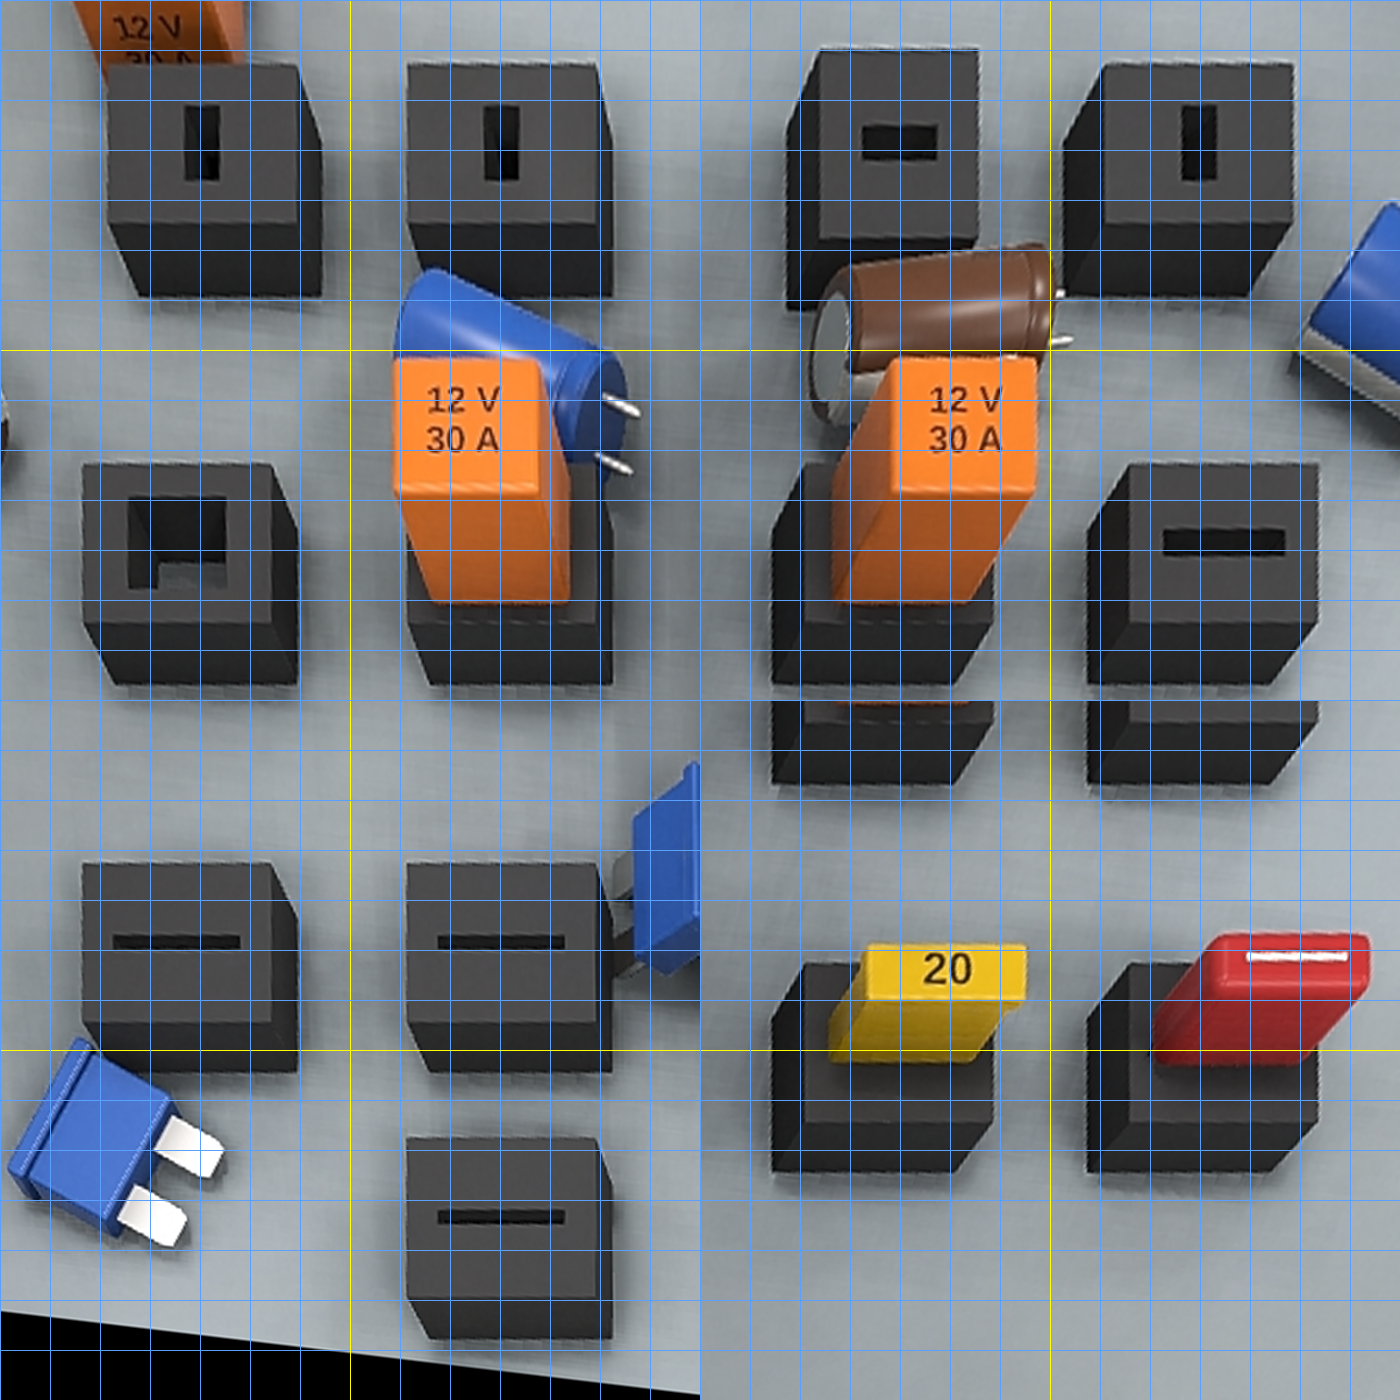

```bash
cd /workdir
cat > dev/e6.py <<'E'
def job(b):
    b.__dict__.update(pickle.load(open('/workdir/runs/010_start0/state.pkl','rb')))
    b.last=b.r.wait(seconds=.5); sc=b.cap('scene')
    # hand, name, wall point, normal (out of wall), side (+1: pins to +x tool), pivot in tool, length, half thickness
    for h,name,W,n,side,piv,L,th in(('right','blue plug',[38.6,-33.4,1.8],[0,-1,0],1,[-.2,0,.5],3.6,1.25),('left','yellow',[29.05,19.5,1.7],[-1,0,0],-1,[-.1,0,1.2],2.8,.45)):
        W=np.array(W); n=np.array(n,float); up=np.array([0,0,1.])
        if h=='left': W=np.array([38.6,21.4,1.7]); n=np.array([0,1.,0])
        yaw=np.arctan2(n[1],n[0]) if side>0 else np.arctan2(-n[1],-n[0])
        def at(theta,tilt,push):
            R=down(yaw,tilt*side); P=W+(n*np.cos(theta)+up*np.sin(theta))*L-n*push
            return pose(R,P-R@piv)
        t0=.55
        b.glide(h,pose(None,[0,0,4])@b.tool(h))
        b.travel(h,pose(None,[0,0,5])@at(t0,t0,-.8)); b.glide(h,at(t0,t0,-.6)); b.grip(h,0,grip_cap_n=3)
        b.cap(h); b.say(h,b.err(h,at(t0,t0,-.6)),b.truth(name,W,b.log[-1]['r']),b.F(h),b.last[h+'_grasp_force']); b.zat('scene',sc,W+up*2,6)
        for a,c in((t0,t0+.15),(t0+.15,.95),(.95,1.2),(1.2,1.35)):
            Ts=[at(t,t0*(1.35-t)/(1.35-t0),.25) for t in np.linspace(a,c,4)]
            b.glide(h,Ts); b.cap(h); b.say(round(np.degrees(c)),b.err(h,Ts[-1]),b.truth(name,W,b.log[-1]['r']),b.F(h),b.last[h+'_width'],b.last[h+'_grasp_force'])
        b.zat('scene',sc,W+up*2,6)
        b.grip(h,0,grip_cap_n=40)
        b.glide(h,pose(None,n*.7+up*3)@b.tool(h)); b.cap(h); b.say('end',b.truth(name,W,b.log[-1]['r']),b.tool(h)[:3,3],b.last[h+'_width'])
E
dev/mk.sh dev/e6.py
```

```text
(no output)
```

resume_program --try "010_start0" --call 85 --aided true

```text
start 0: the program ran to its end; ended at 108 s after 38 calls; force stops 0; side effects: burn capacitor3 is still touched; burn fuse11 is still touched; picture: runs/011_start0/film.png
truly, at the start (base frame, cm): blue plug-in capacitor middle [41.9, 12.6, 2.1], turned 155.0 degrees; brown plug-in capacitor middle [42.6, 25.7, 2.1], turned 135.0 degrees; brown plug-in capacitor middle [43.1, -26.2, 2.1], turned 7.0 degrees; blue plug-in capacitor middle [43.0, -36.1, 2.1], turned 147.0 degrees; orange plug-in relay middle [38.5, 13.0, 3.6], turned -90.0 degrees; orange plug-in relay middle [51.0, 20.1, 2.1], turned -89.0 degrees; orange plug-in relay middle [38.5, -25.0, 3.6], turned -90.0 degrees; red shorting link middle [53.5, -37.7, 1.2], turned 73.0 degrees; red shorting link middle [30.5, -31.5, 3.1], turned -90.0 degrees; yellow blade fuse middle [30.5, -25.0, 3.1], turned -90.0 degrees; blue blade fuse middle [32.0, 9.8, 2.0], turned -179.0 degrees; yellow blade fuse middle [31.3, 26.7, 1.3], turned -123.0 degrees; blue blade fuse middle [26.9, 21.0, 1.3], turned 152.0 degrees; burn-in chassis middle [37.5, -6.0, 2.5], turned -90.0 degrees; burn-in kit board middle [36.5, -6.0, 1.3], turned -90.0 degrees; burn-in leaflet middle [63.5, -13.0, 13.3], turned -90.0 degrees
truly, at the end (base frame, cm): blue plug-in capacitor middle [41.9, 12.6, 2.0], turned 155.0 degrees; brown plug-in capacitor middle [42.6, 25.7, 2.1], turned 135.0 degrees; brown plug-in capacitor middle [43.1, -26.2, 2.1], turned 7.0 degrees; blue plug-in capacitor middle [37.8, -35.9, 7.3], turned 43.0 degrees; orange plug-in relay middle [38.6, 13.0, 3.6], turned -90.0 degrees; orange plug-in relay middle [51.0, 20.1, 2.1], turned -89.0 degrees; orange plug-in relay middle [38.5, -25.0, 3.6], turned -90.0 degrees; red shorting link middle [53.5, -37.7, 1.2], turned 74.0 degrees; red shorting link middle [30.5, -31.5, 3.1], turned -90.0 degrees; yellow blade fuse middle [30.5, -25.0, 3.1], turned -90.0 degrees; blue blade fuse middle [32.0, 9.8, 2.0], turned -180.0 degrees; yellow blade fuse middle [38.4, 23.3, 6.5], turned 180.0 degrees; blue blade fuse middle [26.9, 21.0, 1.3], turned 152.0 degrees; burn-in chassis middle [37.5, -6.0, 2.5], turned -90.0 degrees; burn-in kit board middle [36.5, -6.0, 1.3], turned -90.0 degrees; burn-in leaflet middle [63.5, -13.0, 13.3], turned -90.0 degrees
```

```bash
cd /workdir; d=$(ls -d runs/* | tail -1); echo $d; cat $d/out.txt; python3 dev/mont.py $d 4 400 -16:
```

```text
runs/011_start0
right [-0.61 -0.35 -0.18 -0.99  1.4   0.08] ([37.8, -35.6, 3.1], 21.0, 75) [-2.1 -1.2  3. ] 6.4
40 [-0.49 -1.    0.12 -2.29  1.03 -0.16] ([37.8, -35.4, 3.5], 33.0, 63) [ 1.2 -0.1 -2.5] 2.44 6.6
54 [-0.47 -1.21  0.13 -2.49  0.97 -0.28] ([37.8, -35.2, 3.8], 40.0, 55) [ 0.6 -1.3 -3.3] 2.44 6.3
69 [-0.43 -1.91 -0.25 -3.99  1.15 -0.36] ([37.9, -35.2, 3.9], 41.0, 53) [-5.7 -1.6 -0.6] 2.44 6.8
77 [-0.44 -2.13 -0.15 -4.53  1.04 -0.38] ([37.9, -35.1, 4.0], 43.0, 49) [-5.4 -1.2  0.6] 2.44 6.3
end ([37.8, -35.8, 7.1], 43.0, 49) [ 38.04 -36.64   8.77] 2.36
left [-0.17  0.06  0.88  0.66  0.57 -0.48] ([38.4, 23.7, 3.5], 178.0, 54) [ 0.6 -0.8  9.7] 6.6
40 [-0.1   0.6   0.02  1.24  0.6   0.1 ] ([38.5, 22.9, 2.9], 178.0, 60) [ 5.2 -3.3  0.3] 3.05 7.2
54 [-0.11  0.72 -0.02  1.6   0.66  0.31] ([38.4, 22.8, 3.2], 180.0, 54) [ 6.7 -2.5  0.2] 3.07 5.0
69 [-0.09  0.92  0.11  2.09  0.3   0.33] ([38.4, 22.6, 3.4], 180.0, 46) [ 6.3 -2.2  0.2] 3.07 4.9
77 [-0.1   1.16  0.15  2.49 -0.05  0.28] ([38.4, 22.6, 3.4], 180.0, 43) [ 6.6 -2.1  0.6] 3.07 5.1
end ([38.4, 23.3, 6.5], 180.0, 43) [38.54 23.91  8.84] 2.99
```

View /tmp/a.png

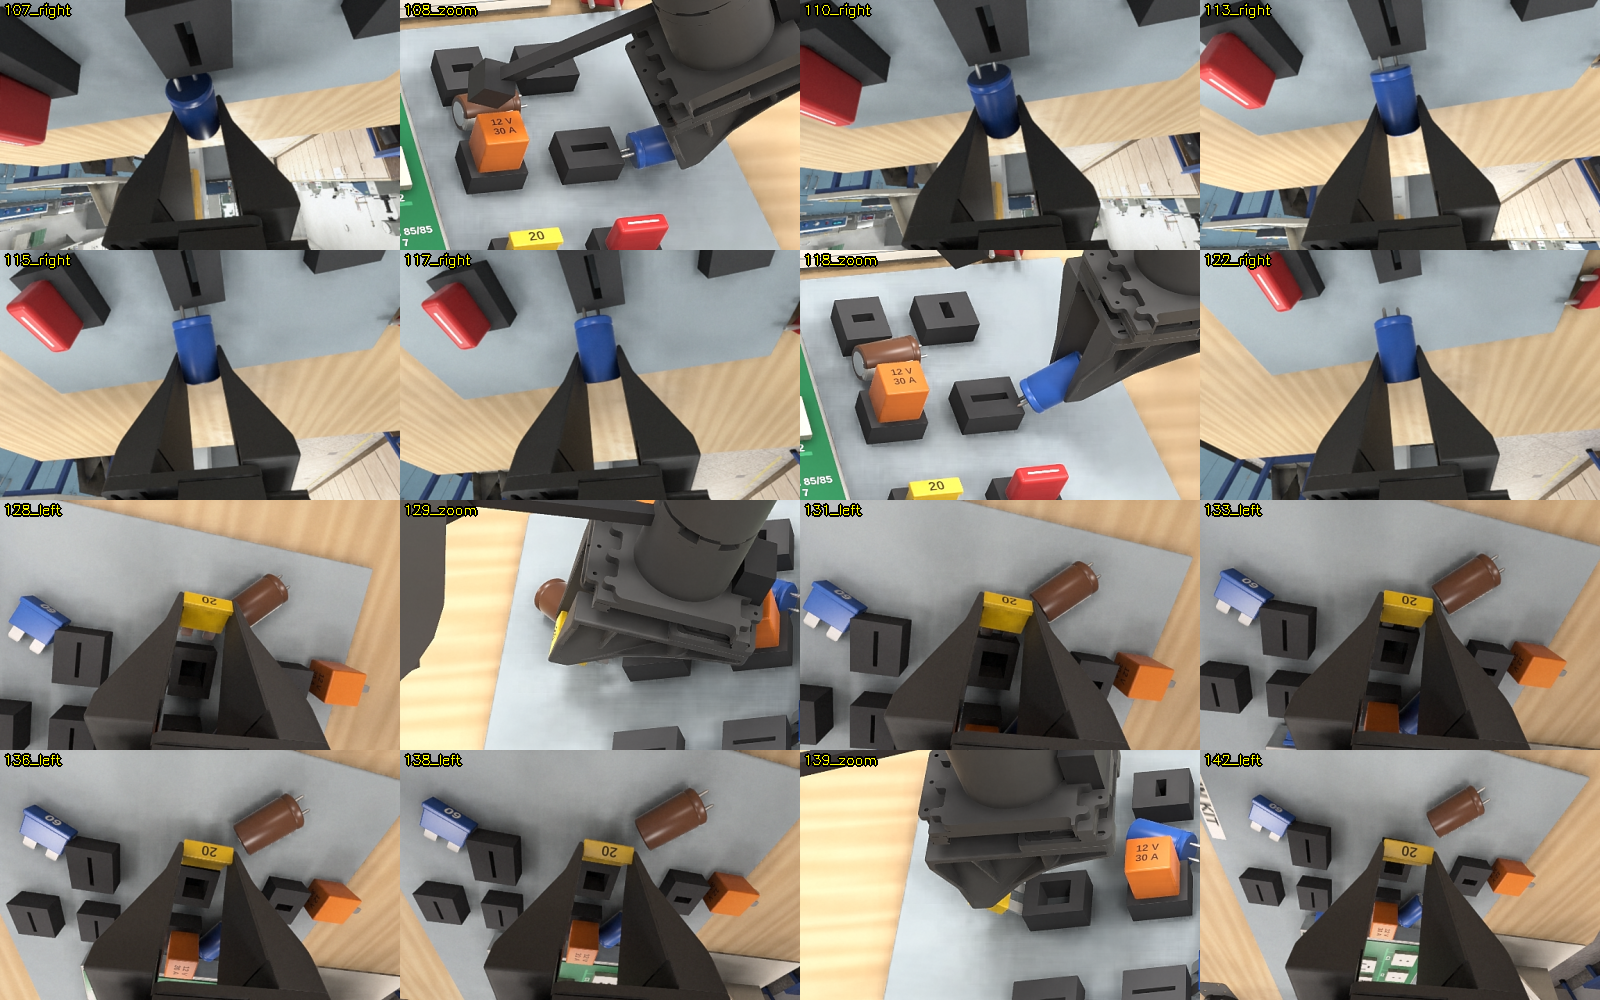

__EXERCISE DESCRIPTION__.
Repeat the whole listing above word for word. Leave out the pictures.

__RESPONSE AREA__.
```bash
cd /workdir
cat > dev/e6.py <<'E'
def job(b):
    b.__dict__.update(pickle.load(open('/workdir/runs/010_start0/state.pkl','rb')))
    b.last=b.r.wait(seconds=.5); sc=b.cap('scene')
    # hand, name, wall point, normal (out of wall), side (+1: pins to +x tool), pivot in tool, length, half thickness
    for h,name,W,n,side,piv,L,th in(('right','blue plug',[38.6,-33.4,1.8],[0,-1,0],1,[-.2,0,.5],3.6,1.25),('left','yellow',[29.05,19.5,1.7],[-1,0,0],-1,[-.1,0,1.2],2.8,.45)):
        W=np.array(W); n=np.array(n,float); up=np.array([0,0,1.])
        if h=='left': W=np.array([38.6,21.4,1.7]); n=np.array([0,1.,0])
        yaw=np.arctan2(n[1],n[0]) if side>0 else np.arctan2(-n[1],-n[0])
        def at(theta,tilt,push):
            R=down(yaw,tilt*side); P=W+(n*np.cos(theta)+up*np.sin(theta))*L-n*push
            return pose(R,P-R@piv)
        t0=.55
        b.glide(h,pose(None,[0,0,4])@b.tool(h))
        b.travel(h,pose(None,[0,0,5])@at(t0,t0,-.8)); b.glide(h,at(t0,t0,-.6)); b.grip(h,0,grip_cap_n=3)
        b.cap(h); b.say(h,b.err(h,at(t0,t0,-.6)),b.truth(name,W,b.log[-1]['r']),b.F(h),b.last[h+'_grasp_force']); b.zat('scene',sc,W+up*2,6)
        for a,c in((t0,t0+.15),(t0+.15,.95),(.95,1.2),(1.2,1.35)):
            Ts=[at(t,t0*(1.35-t)/(1.35-t0),.25) for t in np.linspace(a,c,4)]
            b.glide(h,Ts); b.cap(h); b.say(round(np.degrees(c)),b.err(h,Ts[-1]),b.truth(name,W,b.log[-1]['r']),b.F(h),b.last[h+'_width'],b.last[h+'_grasp_force'])
        b.zat('scene',sc,W+up*2,6)
        b.grip(h,0,grip_cap_n=40)
        b.glide(h,pose(None,n*.7+up*3)@b.tool(h)); b.cap(h); b.say('end',b.truth(name,W,b.log[-1]['r']),b.tool(h)[:3,3],b.last[h+'_width'])
E
dev/mk.sh dev/e6.py
```

```text
(no output)
```

resume_program --try "010_start0" --call 85 --aided true

```text
start 0: the program ran to its end; ended at 108 s after 38 calls; force stops 0; side effects: burn capacitor3 is still touched; burn fuse11 is still touched; picture: runs/011_start0/film.png
truly, at the start (base frame, cm): blue plug-in capacitor middle [41.9, 12.6, 2.1], turned 155.0 degrees; brown plug-in capacitor middle [42.6, 25.7, 2.1], turned 135.0 degrees; brown plug-in capacitor middle [43.1, -26.2, 2.1], turned 7.0 degrees; blue plug-in capacitor middle [43.0, -36.1, 2.1], turned 147.0 degrees; orange plug-in relay middle [38.5, 13.0, 3.6], turned -90.0 degrees; orange plug-in relay middle [51.0, 20.1, 2.1], turned -89.0 degrees; orange plug-in relay middle [38.5, -25.0, 3.6], turned -90.0 degrees; red shorting link middle [53.5, -37.7, 1.2], turned 73.0 degrees; red shorting link middle [30.5, -31.5, 3.1], turned -90.0 degrees; yellow blade fuse middle [30.5, -25.0, 3.1], turned -90.0 degrees; blue blade fuse middle [32.0, 9.8, 2.0], turned -179.0 degrees; yellow blade fuse middle [31.3, 26.7, 1.3], turned -123.0 degrees; blue blade fuse middle [26.9, 21.0, 1.3], turned 152.0 degrees; burn-in chassis middle [37.5, -6.0, 2.5], turned -90.0 degrees; burn-in kit board middle [36.5, -6.0, 1.3], turned -90.0 degrees; burn-in leaflet middle [63.5, -13.0, 13.3], turned -90.0 degrees
truly, at the end (base frame, cm): blue plug-in capacitor middle [41.9, 12.6, 2.0], turned 155.0 degrees; brown plug-in capacitor middle [42.6, 25.7, 2.1], turned 135.0 degrees; brown plug-in capacitor middle [43.1, -26.2, 2.1], turned 7.0 degrees; blue plug-in capacitor middle [37.8, -35.9, 7.3], turned 43.0 degrees; orange plug-in relay middle [38.6, 13.0, 3.6], turned -90.0 degrees; orange plug-in relay middle [51.0, 20.1, 2.1], turned -89.0 degrees; orange plug-in relay middle [38.5, -25.0, 3.6], turned -90.0 degrees; red shorting link middle [53.5, -37.7, 1.2], turned 74.0 degrees; red shorting link middle [30.5, -31.5, 3.1], turned -90.0 degrees; yellow blade fuse middle [30.5, -25.0, 3.1], turned -90.0 degrees; blue blade fuse middle [32.0, 9.8, 2.0], turned -180.0 degrees; yellow blade fuse middle [38.4, 23.3, 6.5], turned 180.0 degrees; blue blade fuse middle [26.9, 21.0, 1.3], turned 152.0 degrees; burn-in chassis middle [37.5, -6.0, 2.5], turned -90.0 degrees; burn-in kit board middle [36.5, -6.0, 1.3], turned -90.0 degrees; burn-in leaflet middle [63.5, -13.0, 13.3], turned -90.0 degrees
```

```bash
cd /workdir; d=$(ls -d runs/* | tail -1); echo $d; cat $d/out.txt; python3 dev/mont.py $d 4 400 -16:
```

```text
runs/011_start0
right [-0.61 -0.35 -0.18 -0.99  1.4   0.08] ([37.8, -35.6, 3.1], 21.0, 75) [-2.1 -1.2  3. ] 6.4
40 [-0.49 -1.    0.12 -2.29  1.03 -0.16] ([37.8, -35.4, 3.5], 33.0, 63) [ 1.2 -0.1 -2.5] 2.44 6.6
54 [-0.47 -1.21  0.13 -2.49  0.97 -0.28] ([37.8, -35.2, 3.8], 40.0, 55) [ 0.6 -1.3 -3.3] 2.44 6.3
69 [-0.43 -1.91 -0.25 -3.99  1.15 -0.36] ([37.9, -35.2, 3.9], 41.0, 53) [-5.7 -1.6 -0.6] 2.44 6.8
77 [-0.44 -2.13 -0.15 -4.53  1.04 -0.38] ([37.9, -35.1, 4.0], 43.0, 49) [-5.4 -1.2  0.6] 2.44 6.3
end ([37.8, -35.8, 7.1], 43.0, 49) [ 38.04 -36.64   8.77] 2.36
left [-0.17  0.06  0.88  0.66  0.57 -0.48] ([38.4, 23.7, 3.5], 178.0, 54) [ 0.6 -0.8  9.7] 6.6
40 [-0.1   0.6   0.02  1.24  0.6   0.1 ] ([38.5, 22.9, 2.9], 178.0, 60) [ 5.2 -3.3  0.3] 3.05 7.2
54 [-0.11  0.72 -0.02  1.6   0.66  0.31] ([38.4, 22.8, 3.2], 180.0, 54) [ 6.7 -2.5  0.2] 3.07 5.0
69 [-0.09  0.92  0.11  2.09  0.3   0.33] ([38.4, 22.6, 3.4], 180.0, 46) [ 6.3 -2.2  0.2] 3.07 4.9
77 [-0.1   1.16  0.15  2.49 -0.05  0.28] ([38.4, 22.6, 3.4], 180.0, 43) [ 6.6 -2.1  0.6] 3.07 5.1
end ([38.4, 23.3, 6.5], 180.0, 43) [38.54 23.91  8.84] 2.99
```

View /tmp/a.png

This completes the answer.